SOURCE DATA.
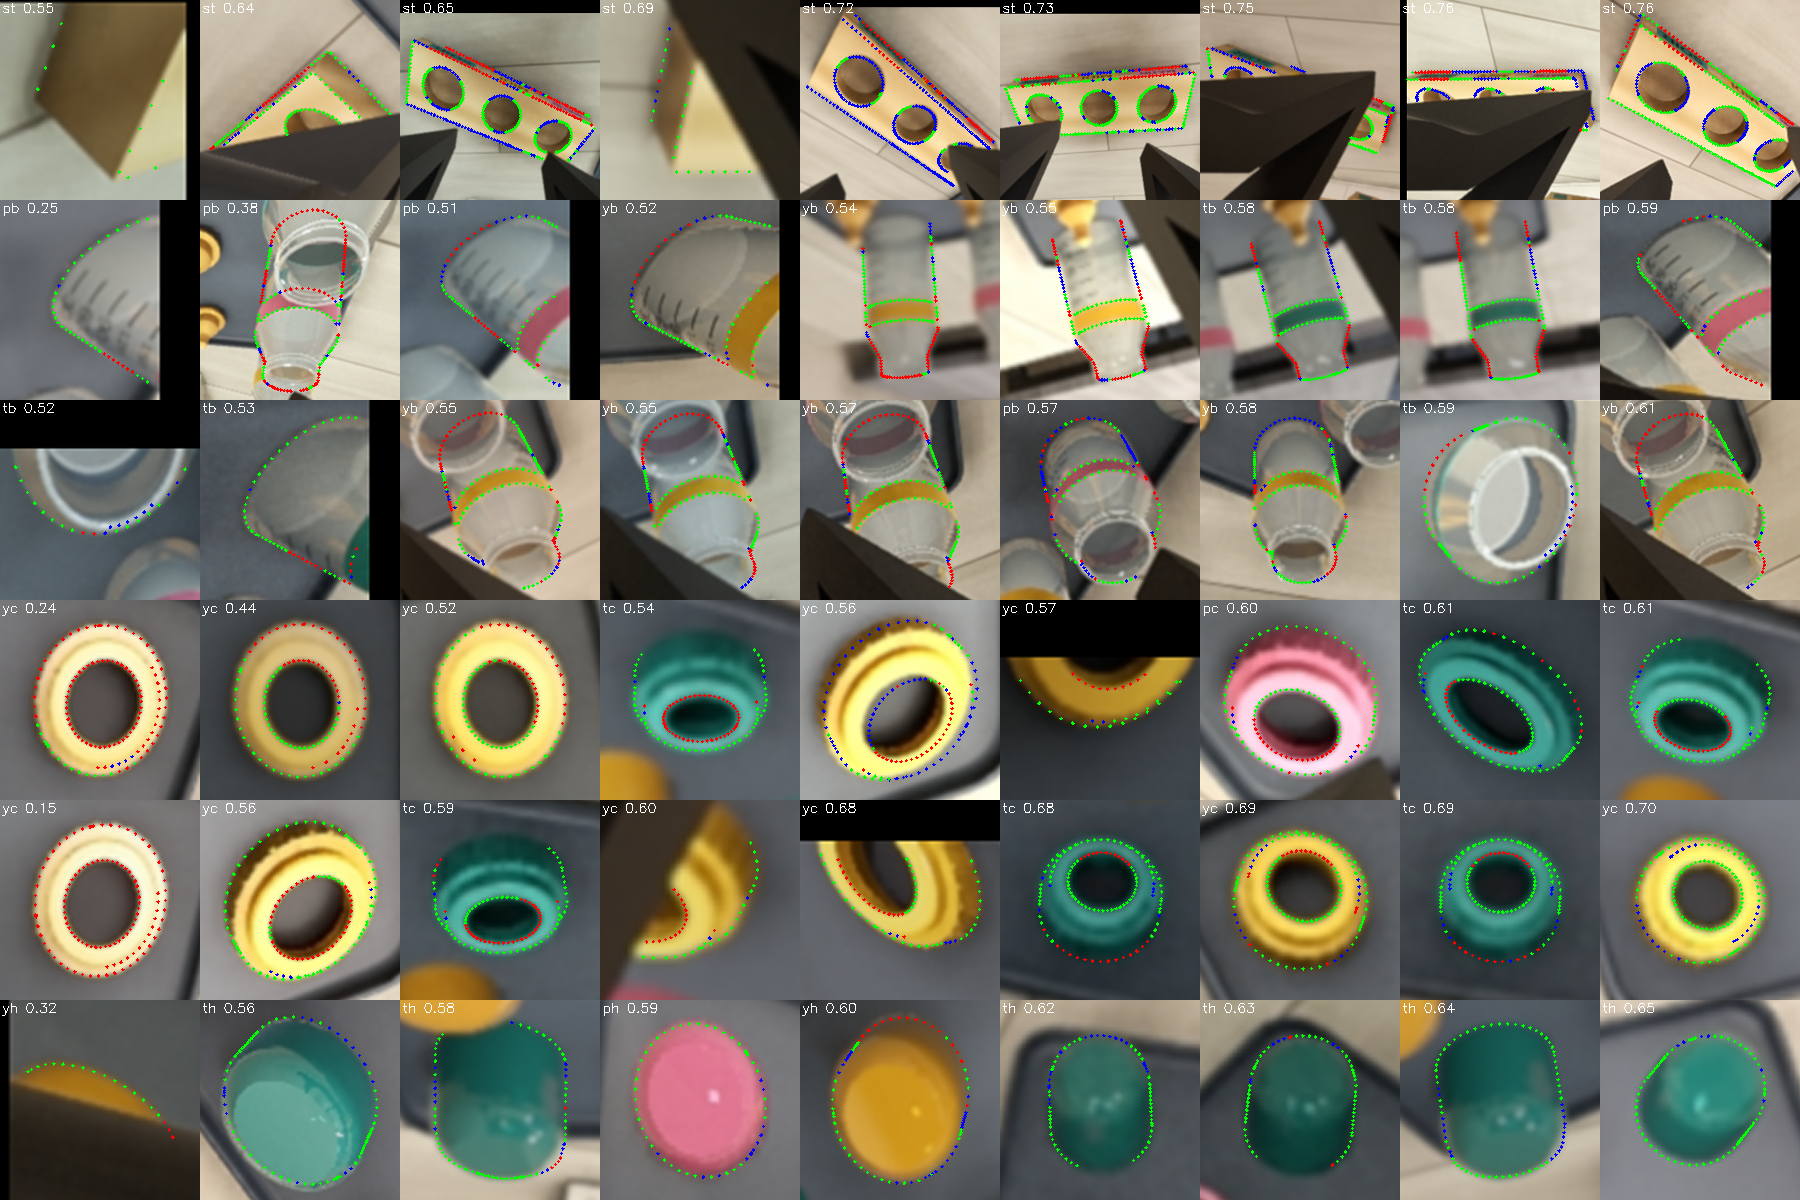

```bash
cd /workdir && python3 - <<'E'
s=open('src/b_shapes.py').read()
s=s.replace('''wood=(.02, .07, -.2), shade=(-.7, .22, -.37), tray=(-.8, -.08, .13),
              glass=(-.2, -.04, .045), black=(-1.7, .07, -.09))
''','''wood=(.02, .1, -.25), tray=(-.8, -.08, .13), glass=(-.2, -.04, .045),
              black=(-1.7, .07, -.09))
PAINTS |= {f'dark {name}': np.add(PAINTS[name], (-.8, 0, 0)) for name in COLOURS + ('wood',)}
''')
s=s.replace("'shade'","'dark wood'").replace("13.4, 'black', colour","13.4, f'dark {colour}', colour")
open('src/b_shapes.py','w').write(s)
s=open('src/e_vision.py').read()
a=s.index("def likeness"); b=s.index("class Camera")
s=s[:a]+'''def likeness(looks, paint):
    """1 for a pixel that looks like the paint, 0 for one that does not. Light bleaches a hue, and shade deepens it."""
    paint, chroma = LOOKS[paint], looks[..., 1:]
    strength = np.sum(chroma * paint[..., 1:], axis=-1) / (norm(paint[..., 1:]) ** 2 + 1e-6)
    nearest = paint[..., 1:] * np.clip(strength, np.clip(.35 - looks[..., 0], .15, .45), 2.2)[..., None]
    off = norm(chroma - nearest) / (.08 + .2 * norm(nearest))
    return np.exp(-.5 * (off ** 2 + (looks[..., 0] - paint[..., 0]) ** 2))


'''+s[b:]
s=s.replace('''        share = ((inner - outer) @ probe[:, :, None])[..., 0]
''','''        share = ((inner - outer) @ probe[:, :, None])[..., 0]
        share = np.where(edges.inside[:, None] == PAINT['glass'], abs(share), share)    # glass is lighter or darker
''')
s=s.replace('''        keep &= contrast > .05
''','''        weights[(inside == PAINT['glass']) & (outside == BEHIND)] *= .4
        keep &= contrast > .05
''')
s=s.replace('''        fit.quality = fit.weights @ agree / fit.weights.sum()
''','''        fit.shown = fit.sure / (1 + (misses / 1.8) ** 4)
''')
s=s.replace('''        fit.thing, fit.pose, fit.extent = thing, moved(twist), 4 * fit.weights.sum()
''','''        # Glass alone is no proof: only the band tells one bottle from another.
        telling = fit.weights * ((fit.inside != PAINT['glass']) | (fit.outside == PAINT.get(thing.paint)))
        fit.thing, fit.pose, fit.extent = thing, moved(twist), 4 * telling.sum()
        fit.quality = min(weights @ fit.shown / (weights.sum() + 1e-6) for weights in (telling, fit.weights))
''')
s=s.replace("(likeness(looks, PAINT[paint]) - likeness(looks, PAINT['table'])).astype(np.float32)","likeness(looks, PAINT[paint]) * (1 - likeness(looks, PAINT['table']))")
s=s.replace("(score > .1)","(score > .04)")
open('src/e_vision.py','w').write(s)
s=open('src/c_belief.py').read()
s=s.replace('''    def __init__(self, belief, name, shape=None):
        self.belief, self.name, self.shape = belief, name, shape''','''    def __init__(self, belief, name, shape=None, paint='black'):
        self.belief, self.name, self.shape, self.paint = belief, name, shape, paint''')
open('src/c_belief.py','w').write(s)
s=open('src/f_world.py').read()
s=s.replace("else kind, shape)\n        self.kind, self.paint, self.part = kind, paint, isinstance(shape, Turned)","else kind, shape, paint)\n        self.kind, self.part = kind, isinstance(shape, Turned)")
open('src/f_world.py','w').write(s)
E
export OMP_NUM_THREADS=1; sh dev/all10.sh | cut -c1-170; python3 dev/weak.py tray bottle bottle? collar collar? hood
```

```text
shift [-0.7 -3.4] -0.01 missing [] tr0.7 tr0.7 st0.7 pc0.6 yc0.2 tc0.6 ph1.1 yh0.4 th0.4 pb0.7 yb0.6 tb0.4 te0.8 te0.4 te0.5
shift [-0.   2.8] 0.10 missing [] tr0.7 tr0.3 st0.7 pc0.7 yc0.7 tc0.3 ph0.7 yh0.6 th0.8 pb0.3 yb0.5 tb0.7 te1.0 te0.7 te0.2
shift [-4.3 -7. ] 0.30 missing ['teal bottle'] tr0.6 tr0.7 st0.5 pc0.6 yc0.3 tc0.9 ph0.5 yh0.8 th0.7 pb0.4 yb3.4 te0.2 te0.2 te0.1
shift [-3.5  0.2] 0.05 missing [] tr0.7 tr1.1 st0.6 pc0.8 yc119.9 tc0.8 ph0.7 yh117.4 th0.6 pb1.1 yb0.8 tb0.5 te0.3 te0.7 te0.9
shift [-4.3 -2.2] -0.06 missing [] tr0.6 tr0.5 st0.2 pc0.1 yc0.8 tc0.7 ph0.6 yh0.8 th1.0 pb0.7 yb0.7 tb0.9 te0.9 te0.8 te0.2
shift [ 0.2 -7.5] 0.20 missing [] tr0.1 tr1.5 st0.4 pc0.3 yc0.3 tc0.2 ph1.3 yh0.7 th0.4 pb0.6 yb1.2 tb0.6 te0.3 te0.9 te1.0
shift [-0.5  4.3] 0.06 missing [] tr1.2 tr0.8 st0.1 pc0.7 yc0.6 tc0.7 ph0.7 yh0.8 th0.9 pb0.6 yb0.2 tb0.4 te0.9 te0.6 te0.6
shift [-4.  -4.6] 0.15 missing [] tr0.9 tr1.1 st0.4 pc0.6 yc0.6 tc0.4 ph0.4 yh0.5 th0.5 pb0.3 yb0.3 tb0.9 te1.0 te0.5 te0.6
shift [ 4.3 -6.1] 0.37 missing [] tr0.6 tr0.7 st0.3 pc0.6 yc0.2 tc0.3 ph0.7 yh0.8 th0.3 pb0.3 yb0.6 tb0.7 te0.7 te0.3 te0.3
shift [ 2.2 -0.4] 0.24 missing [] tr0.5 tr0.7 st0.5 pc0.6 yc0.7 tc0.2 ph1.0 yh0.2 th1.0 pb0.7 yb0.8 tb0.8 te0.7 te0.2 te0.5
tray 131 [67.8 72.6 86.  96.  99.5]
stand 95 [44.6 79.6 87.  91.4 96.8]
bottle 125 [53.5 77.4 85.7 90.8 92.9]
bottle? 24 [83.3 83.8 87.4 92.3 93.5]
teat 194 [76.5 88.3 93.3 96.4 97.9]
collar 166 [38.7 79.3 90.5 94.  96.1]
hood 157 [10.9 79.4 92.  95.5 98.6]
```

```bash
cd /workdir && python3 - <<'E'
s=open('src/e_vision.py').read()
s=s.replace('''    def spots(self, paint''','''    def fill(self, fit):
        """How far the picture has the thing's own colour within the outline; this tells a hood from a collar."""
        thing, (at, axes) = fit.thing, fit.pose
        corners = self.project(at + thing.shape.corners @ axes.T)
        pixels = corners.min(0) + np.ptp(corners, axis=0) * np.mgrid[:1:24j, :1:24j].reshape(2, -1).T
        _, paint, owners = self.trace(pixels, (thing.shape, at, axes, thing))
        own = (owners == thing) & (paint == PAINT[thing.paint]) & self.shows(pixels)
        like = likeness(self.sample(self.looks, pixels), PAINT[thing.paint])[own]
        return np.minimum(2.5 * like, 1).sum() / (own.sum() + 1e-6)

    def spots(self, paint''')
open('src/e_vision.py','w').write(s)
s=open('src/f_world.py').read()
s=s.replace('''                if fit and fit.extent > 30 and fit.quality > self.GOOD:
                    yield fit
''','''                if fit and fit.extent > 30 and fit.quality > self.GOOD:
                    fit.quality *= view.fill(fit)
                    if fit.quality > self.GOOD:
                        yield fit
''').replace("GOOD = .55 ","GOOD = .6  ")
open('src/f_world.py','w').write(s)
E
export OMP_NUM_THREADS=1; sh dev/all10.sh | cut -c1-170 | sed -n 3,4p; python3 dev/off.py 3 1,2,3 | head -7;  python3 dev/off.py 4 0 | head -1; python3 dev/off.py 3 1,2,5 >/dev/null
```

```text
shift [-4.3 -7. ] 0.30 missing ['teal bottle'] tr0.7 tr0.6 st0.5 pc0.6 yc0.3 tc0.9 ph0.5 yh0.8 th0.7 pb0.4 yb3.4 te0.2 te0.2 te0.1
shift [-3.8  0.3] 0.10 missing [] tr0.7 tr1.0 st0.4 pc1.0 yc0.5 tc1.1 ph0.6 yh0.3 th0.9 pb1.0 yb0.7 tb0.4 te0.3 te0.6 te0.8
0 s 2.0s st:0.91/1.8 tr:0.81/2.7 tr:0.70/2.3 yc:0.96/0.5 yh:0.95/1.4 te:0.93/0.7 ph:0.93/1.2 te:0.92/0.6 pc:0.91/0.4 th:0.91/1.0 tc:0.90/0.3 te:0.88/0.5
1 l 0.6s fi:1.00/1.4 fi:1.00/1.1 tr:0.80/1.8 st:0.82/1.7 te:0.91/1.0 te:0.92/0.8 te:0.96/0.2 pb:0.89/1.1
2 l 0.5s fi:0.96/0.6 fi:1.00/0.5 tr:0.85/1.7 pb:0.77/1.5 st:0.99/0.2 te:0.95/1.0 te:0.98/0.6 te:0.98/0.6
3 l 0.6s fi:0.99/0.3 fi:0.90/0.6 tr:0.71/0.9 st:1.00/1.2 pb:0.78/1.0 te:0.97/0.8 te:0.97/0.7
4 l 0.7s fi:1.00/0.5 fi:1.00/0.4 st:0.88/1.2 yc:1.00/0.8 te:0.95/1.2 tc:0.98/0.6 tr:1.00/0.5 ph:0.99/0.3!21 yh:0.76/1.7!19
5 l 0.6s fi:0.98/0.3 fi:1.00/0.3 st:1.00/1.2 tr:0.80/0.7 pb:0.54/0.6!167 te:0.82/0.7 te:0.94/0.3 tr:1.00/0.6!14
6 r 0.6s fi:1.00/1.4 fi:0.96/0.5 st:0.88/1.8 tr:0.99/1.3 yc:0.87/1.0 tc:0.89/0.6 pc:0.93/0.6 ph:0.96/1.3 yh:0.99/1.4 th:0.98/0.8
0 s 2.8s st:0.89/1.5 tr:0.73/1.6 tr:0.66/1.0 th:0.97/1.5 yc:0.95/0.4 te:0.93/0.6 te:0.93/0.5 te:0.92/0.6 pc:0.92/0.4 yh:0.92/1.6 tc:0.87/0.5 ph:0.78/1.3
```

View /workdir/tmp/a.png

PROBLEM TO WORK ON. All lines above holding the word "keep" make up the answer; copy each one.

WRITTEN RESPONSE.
s=s.replace('''        keep &= contrast > .05
        keep &= contrast > .05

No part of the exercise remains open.